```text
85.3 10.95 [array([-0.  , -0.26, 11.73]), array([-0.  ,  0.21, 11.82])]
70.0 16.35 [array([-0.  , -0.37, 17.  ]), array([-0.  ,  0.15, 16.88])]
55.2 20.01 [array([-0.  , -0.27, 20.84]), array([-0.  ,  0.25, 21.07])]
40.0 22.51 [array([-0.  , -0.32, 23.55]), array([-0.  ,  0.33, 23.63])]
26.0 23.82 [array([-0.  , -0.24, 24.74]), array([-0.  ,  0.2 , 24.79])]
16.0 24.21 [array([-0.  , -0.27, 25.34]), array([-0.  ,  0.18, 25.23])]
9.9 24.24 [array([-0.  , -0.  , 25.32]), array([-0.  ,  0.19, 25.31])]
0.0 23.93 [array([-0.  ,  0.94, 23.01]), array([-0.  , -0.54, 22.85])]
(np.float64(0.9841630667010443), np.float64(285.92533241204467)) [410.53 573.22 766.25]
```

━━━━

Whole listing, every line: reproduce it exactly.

```text
85.3 10.95 [array([-0.  , -0.26, 11.73]), array([-0.  ,  0.21, 11.82])]
70.0 16.35 [array([-0.  , -0.37, 17.  ]), array([-0.  ,  0.15, 16.88])]
55.2 20.01 [array([-0.  , -0.27, 20.84]), array([-0.  ,  0.25, 21.07])]
40.0 22.51 [array([-0.  , -0.32, 23.55]), array([-0.  ,  0.33, 23.63])]
26.0 23.82 [array([-0.  , -0.24, 24.74]), array([-0.  ,  0.2 , 24.79])]
16.0 24.21 [array([-0.  , -0.27, 25.34]), array([-0.  ,  0.18, 25.23])]
9.9 24.24 [array([-0.  , -0.  , 25.32]), array([-0.  ,  0.19, 25.31])]
0.0 23.93 [array([-0.  ,  0.94, 23.01]), array([-0.  , -0.54, 22.85])]
(np.float64(0.9841630667010443), np.float64(285.92533241204467)) [410.53 573.22 766.25]
```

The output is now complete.